İnce bir nokta
Gazeteler, Gül'ün adaylığının ertesinde, şehvetle Dede Korkut hikayelerine başladığına göre, bize de nefis bir kahve ve cigara dumanı eşliğinde oturup seyretmek düşerdi ama çenemizi tutamıyoruz işte...
***
Meclis'e kim girer, kim girmez, kim çıkmaz, kim "Oy vereceğim" der de vermez orası beni ilgilendirmiyor. 367 seçim yeter sayısı üzerine devam eden gelen hukuki tartışmada, kanaatimce çok önemli bir detay daha var. Anayasa'da saklı...
***
Bakınız: Anayasa madde 96, Meclis'in toplantı yeter sayısını düzenliyor. Diyor ki; başkaca özel bir hüküm yoksa, Meclis 184 sayı ile oturuma geçebilir. Buna bağlı olarak da, karar yeter sayısı olarak genellikle oturuma katılanları salt çoğunluğu vaz edilmektedir.
***
Şimdi sorularla düşünelim: 96. madde, başkaca bir özel hüküm yoksa, diye kayıt koyduğuna göre, cumhurbaşkanlığı seçimini düzenleyen 102. maddeyi "özel hüküm" kabul etmek gerekmez mi? Bence gerekir. Çünkü burada, özel bir seçim düzenlenmekte ve birinci fıkrasında, karar için salt çoğunluk değil 367 karar sayısı aranmaktadır.
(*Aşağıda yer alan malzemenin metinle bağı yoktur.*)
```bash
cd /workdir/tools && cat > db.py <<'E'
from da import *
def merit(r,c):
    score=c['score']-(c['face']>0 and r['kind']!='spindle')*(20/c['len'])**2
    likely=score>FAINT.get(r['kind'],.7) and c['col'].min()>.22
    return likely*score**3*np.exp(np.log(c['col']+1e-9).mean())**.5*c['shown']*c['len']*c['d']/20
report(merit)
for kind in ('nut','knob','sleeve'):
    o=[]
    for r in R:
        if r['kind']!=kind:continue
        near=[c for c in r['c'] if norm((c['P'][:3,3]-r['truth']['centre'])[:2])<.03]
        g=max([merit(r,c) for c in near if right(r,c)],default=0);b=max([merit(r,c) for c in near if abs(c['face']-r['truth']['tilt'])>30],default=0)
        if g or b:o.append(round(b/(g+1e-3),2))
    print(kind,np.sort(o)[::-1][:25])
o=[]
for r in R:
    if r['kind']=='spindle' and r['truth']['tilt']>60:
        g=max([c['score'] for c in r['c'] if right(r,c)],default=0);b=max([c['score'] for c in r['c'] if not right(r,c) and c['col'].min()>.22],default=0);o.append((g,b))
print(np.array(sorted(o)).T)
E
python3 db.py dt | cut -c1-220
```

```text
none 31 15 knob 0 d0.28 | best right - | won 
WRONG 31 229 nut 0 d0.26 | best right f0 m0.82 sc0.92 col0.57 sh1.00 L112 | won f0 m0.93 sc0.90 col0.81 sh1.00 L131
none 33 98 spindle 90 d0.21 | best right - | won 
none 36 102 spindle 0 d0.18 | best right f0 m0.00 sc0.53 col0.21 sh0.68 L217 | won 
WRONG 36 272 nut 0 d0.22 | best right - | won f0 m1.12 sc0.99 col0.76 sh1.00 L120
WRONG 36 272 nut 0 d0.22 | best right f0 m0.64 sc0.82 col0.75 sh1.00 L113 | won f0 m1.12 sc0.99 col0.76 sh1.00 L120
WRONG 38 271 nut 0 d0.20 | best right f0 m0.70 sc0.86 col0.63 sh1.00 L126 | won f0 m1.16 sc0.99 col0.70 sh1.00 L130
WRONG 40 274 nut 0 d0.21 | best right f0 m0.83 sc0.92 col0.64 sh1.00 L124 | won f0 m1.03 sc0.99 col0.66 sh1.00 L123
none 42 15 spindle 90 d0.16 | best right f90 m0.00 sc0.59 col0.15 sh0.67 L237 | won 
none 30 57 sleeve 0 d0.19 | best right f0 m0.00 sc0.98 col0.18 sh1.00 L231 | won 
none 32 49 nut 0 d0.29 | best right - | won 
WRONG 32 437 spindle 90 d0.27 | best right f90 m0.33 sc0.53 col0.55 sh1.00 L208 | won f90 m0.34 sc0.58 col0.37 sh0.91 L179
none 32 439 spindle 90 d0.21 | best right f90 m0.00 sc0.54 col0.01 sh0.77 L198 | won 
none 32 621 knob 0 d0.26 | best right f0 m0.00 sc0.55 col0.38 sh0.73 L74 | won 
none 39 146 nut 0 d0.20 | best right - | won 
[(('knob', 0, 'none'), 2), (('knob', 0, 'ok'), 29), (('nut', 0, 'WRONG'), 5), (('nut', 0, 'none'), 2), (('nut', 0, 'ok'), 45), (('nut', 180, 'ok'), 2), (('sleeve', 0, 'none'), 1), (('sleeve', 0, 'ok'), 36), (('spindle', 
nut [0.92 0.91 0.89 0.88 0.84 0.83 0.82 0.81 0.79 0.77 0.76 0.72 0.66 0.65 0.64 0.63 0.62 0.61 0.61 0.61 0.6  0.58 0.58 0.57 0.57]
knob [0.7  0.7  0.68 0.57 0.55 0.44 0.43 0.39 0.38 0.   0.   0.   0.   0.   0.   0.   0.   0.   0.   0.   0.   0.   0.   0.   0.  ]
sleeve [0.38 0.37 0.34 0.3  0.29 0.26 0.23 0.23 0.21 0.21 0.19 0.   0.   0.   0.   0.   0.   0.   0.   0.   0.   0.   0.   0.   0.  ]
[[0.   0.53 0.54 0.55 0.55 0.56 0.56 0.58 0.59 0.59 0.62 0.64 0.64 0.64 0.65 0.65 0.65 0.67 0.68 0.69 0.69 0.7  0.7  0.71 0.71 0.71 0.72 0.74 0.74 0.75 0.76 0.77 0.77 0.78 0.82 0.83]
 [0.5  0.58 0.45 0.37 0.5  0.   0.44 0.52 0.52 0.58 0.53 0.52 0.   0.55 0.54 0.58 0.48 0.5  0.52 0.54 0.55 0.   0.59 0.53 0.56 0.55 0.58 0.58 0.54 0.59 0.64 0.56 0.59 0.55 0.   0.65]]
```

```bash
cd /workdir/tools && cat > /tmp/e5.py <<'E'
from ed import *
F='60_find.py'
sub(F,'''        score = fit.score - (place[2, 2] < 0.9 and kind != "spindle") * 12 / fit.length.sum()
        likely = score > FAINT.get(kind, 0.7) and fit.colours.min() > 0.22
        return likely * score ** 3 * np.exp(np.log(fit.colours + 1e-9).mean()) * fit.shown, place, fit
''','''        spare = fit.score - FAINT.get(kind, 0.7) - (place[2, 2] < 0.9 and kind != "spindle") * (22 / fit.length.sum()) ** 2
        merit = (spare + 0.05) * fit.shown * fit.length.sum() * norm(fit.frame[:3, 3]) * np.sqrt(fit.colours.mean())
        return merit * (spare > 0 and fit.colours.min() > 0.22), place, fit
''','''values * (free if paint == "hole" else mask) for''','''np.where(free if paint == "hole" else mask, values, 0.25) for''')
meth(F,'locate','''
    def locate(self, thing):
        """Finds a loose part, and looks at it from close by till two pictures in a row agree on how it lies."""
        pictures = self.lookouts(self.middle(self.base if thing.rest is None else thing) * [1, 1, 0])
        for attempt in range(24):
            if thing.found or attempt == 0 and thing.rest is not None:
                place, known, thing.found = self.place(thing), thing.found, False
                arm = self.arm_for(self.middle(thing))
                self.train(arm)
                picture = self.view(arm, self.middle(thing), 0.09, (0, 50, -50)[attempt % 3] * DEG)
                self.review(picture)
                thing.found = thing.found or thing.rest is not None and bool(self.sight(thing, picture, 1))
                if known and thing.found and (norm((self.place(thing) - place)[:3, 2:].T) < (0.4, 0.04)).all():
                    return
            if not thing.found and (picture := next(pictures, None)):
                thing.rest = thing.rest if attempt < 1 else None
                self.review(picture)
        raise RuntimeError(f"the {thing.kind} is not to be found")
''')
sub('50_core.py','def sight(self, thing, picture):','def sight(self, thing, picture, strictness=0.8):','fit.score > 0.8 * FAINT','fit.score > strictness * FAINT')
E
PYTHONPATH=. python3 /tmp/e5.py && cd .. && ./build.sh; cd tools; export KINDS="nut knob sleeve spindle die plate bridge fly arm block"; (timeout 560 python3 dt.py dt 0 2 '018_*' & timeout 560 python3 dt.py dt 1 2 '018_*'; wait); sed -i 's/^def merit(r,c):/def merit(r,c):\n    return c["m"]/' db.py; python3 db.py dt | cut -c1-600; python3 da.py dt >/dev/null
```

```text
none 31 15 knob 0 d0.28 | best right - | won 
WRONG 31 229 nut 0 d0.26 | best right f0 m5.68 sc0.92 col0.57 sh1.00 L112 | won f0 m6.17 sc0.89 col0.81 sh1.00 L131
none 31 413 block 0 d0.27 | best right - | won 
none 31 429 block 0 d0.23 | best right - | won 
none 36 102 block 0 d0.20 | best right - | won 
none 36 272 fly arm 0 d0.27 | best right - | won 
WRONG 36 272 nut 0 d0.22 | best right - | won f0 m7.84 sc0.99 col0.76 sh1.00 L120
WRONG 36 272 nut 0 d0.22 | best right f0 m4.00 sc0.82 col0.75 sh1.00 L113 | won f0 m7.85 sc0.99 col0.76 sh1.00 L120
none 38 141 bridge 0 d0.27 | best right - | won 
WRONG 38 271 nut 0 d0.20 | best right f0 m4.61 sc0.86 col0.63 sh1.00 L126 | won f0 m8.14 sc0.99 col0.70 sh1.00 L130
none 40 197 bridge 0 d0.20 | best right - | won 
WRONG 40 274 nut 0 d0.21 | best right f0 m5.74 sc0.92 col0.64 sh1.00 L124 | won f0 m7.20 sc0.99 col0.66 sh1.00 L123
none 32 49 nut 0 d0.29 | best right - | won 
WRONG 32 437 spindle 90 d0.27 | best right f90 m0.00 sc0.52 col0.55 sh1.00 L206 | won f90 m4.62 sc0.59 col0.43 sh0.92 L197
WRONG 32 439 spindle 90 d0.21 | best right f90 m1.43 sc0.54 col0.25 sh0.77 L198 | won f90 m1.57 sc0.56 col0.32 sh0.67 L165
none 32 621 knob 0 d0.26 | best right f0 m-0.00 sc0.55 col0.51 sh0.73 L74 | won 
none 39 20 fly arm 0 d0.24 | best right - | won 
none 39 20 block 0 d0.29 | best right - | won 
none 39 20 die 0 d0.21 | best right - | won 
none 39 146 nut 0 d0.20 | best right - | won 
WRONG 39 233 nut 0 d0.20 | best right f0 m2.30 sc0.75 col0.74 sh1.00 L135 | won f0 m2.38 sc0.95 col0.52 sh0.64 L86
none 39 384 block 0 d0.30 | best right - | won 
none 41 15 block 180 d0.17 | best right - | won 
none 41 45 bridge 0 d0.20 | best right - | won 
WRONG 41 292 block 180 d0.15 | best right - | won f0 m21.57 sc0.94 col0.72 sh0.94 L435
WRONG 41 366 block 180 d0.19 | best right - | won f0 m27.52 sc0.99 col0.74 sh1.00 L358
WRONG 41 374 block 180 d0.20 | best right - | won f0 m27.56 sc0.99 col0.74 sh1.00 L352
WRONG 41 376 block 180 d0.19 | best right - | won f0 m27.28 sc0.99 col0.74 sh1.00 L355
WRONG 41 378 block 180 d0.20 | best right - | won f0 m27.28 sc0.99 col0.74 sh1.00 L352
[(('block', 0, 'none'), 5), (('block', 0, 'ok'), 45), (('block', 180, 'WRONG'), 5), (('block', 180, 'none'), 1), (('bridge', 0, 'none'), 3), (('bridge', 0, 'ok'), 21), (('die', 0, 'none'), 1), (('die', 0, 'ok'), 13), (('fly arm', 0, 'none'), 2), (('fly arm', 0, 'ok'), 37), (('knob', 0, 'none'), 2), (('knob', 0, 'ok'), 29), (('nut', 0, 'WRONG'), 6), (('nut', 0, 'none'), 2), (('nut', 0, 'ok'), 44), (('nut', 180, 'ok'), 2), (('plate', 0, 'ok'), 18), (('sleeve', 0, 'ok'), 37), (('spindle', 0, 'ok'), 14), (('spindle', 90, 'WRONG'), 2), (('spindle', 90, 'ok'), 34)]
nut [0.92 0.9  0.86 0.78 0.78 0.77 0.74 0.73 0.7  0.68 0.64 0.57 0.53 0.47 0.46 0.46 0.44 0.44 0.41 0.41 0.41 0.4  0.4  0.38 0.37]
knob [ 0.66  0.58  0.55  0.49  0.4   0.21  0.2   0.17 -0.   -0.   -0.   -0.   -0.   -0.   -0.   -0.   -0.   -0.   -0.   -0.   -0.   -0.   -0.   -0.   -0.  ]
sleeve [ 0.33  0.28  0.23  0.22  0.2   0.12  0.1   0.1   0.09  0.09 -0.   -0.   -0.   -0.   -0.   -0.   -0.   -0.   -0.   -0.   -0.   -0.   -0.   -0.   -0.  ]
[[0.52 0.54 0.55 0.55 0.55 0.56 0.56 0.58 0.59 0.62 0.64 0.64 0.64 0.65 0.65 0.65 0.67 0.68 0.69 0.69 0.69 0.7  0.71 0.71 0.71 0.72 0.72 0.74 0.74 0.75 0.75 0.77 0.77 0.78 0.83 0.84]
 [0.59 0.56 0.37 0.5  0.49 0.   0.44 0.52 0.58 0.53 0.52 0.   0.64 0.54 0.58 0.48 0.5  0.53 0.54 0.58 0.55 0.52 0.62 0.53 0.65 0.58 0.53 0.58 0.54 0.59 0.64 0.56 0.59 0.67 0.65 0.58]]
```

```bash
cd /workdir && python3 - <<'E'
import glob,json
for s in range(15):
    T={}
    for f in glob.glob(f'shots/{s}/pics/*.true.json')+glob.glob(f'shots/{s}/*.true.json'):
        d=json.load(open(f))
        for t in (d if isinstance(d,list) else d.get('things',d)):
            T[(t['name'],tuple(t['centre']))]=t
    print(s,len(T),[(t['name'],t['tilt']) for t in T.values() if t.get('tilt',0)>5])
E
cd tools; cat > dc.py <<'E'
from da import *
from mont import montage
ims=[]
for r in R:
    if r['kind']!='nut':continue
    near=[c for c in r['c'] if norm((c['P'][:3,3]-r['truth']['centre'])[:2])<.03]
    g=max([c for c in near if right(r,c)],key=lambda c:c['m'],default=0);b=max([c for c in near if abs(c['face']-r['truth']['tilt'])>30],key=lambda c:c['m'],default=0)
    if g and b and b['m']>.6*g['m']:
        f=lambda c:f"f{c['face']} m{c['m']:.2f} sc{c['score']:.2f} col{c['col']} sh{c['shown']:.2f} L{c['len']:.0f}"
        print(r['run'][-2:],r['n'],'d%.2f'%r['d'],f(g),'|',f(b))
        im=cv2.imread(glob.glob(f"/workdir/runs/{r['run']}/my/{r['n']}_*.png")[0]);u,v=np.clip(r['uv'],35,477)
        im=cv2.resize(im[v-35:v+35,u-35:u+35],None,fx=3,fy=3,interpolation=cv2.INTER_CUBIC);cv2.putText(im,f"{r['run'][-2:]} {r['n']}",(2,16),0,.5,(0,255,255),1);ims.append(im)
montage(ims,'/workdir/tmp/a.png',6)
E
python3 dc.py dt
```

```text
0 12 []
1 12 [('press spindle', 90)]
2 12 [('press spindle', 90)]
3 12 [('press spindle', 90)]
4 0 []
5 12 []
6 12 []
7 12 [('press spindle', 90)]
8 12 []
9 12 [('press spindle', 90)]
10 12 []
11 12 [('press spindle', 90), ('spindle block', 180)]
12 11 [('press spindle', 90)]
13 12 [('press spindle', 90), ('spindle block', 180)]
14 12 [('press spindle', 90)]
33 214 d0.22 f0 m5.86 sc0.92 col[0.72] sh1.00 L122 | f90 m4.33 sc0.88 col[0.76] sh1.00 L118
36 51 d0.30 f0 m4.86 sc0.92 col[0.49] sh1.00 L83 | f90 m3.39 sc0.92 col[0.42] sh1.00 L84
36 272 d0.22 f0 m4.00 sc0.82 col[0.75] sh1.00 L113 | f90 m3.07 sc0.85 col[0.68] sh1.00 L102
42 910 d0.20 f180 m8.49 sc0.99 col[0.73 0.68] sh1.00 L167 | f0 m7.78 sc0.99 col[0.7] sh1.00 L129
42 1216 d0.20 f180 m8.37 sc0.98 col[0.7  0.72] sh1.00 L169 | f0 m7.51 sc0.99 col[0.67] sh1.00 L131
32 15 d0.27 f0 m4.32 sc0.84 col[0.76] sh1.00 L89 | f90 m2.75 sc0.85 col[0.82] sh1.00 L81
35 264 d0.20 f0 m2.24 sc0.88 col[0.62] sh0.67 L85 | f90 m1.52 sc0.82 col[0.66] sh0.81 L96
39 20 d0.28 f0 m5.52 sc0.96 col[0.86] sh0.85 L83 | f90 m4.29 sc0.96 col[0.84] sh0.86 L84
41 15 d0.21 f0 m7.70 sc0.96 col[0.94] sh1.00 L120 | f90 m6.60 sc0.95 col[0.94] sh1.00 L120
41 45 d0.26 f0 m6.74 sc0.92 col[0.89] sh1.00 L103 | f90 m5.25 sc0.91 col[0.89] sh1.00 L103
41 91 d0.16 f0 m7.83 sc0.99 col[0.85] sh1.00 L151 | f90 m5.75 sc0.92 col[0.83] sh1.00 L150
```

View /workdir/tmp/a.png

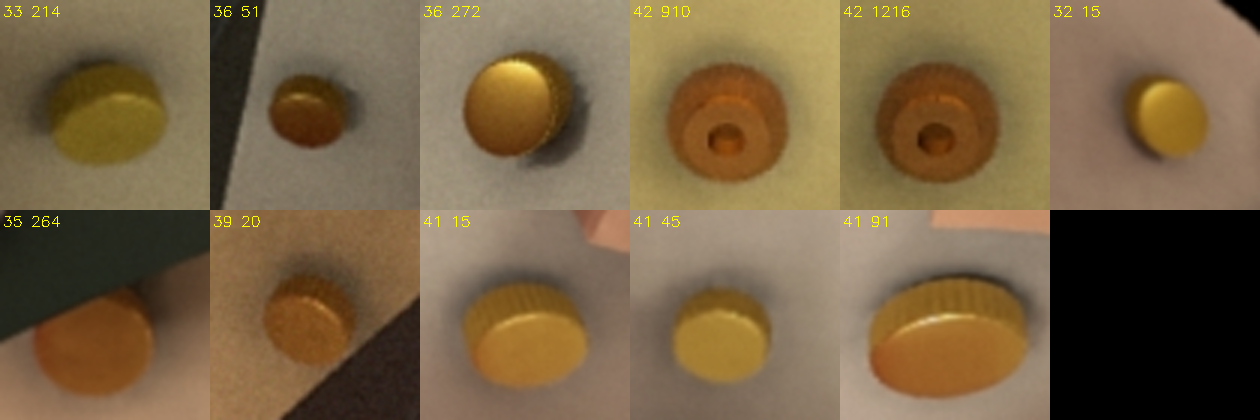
Yani, 102. maddenin lafzı da ruhu da özel hüküm olduğunu göstermektedir. Mesele, 96. maddeyi aşmaktadır. 102'nin özel hüküm olduğunu kabul ettiğiniz takdirde de, artık sorunu 102 içinde çözmek zorunda kalırsınız. Bunu da ana yazıda anlattım. Bir madde, karar sayısı için 367 arıyorsa, evleviyetle toplantı yeter sayısı için de 367 arıyor demektir. Alın size hukuki yorum!